Enquête réalisée en ligne du 19 au 22 juin 2026. Échantillon de 1053 personnes représentatif de la population française âgée de 18 ans et plus. Méthode des quotas et redressement appliqués aux variables suivantes : sexe, âge, catégorie socioprofessionnelle, région et taille d’agglomération de l’interviewé(e).
Paris, le 3 juillet,
Une faible connaissance des maladies inflammatoires chroniques de l’intestin
- Les maladies inflammatoires chroniques de l’intestin (MICI) font l’objet d’une notoriété globale relative : si plus de la moitié des Français déclarent en avoir déjà entendu parler (56%), seuls un cinquième indiquent en avoir une connaissance précise (19%). Dans le détail, ils considèrent majoritairement les maladies inflammatoires chroniques de l’intestin comme étant des maladies liées au mode de vie occidental (64%). A l’inverse, ils les perçoivent peu comme contagieuses (18%) ou touchant essentiellement les personnes âgées (32%). Enfin, ils apparaissent très partagés sur le fait qu’il s’agisse de maladies rares (53%), liées à l’environnement (46%) et dont les symptômes sont visibles (43%).

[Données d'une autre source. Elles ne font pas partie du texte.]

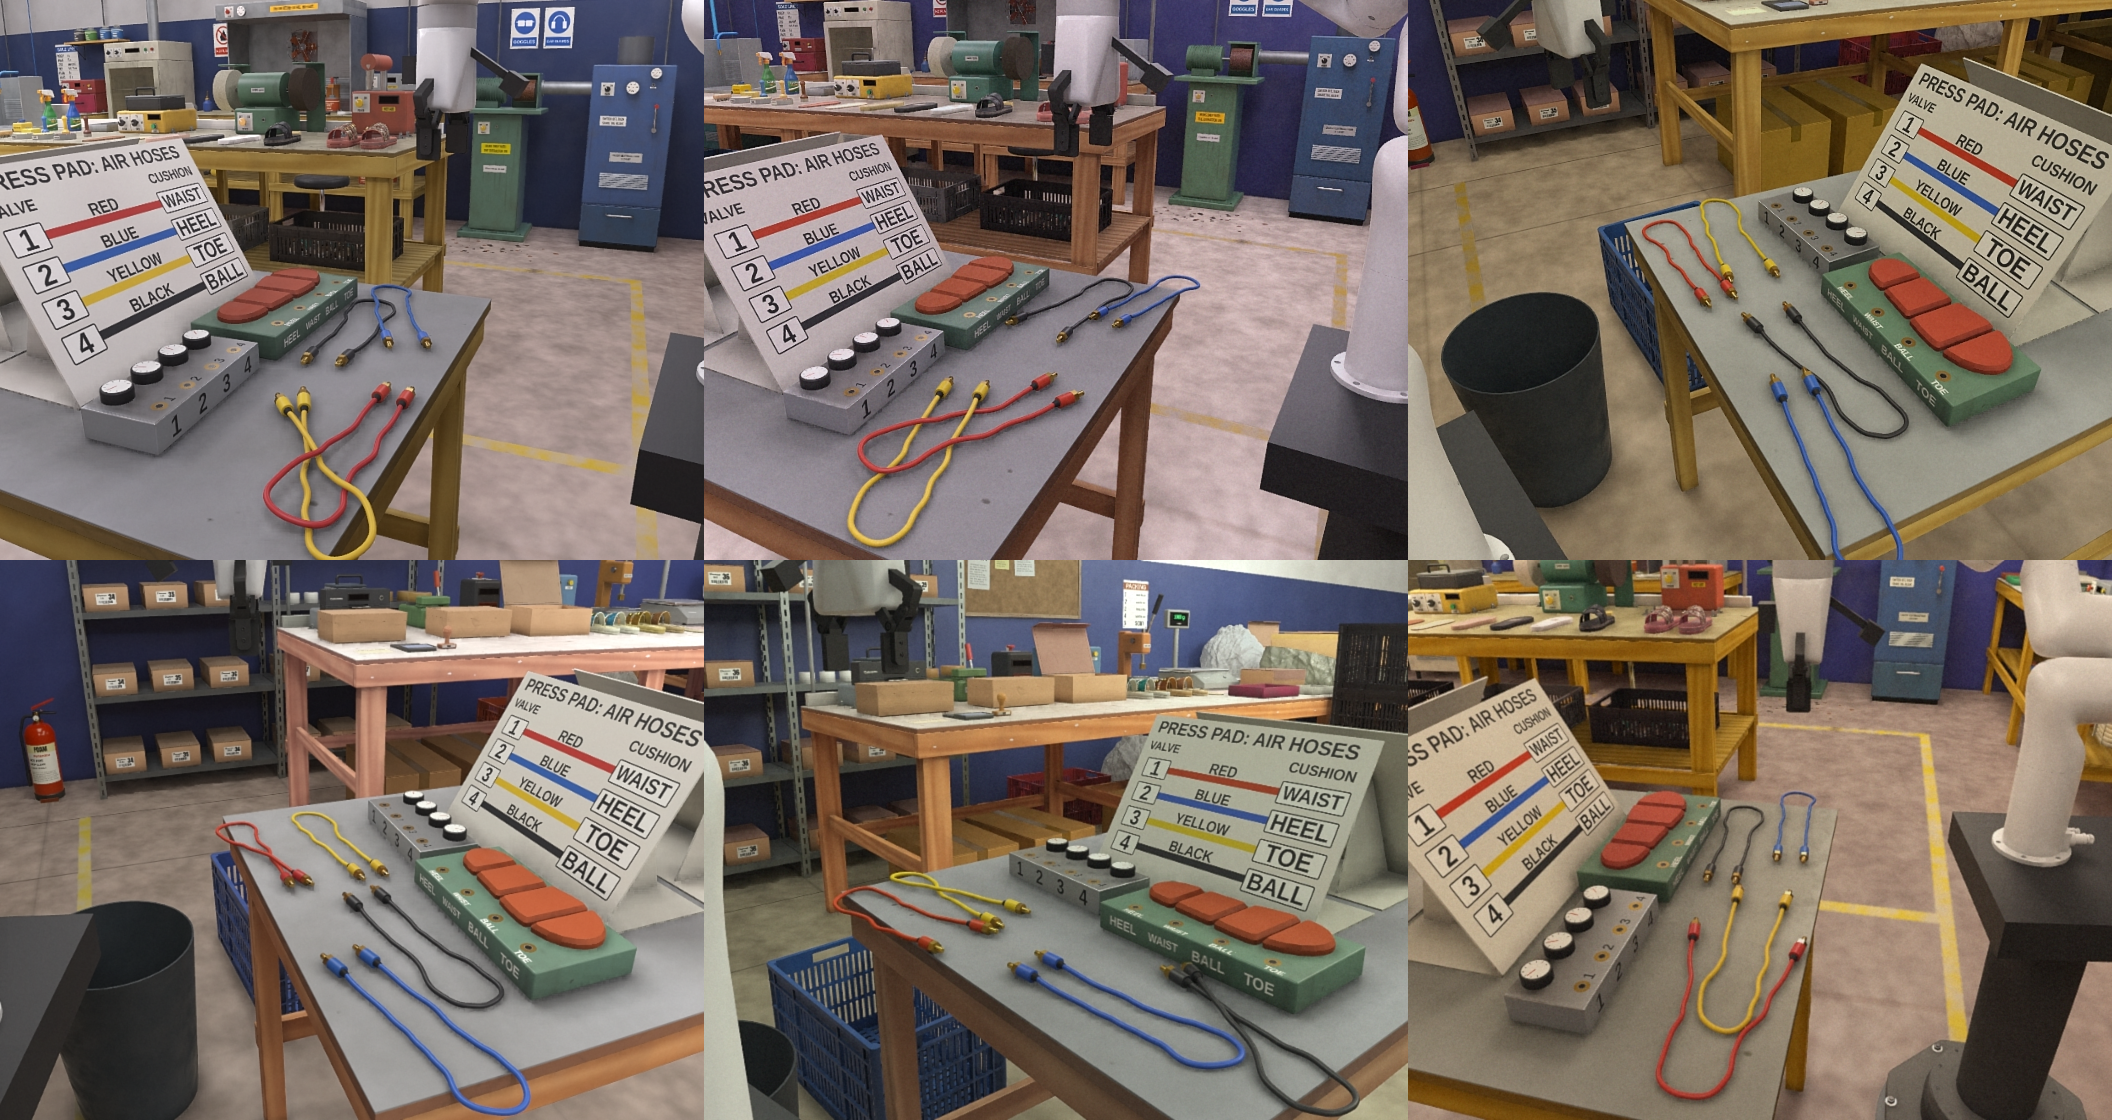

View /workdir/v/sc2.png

Des causes et des solutions aux maladies inflammatoires chroniques de l’intestin associées principalement au mode de vie, notamment à l’alimentation et au stress
- L’alimentation (70%) et le déséquilibre du microbiote intestinal (67%) sont perçus comme les deux principaux facteurs des maladies inflammatoires chroniques de l’intestin, devant le stress (56%). Bien que cette perception des causes puisse varier selon l’âge : les plus âgés citent davantage l’alimentation, le déséquilibre du microbiote intestinal, la consommation de certains médicaments ou encore le dysfonctionnement du système immunitaire comme des facteurs pouvant causer des maladies inflammatoires chroniques de l’intestin.
- Les solutions perçues rejoignent les causes identifiées par les Français : l’adaptation de son alimentation (91%), un traitement médical (88%) et la réduction du stress (87%) étant les solutions jugées les plus efficaces. Encore une fois avec des disparités similaires selon l’âge où les plus âgés estiment davantage l’efficacité de l’adaptation de son alimentation, d’un traitement médical ou de la réduction du stress dans la prise en charge des maladies inflammatoires chroniques de l’intestin. A contrario, l’accompagnement psychologique est davantage mis en avant par les plus jeunes.
- Enfin, près de 9 Français sur 10 estiment que les maladies inflammatoires chroniques de l’intestin peuvent entraîner des problèmes de santé en dehors de l’intestin (88%). Néanmoins, moins d’un quart en sont complètement convaincus (23%), confirmant une nouvelle fois un niveau de connaissance limité sur les MICI.
Une maladie de Crohn bien identifiée et dont les causes perçues s’inscrivent dans les mêmes logiques que celles des MICI de manière générale
- La majorité des Français déclarent avoir déjà entendu parler de la maladie de Crohn, bien que seuls un tiers indiquent en avoir une connaissance précise (34%). Une notoriété qui apparaît plus importante chez les 25-34 ans (47%). Ce degré de notoriété peut être lié à la connaissance de personnes directement concernées : moins d’un tiers des Français déclarent connaître au moins une personne atteinte de la maladie de Crohn (31%), et encore davantage chez les 25-34 ans (40%).
- Les principaux facteurs pouvant accentuer les symptômes de la maladie de Crohn identifiés par les Français sont la consommation de plats gras ou épicés (65%), devant la consommation d’alcool (58%) et le stress (58%). Des facteurs dont la mise en cause varie selon l’âge : les plus âgés estiment davantage que la consommation de plats gras ou épicés ainsi que celle d’alcool et le stress peuvent accentuer les symptômes de la maladie de Crohn.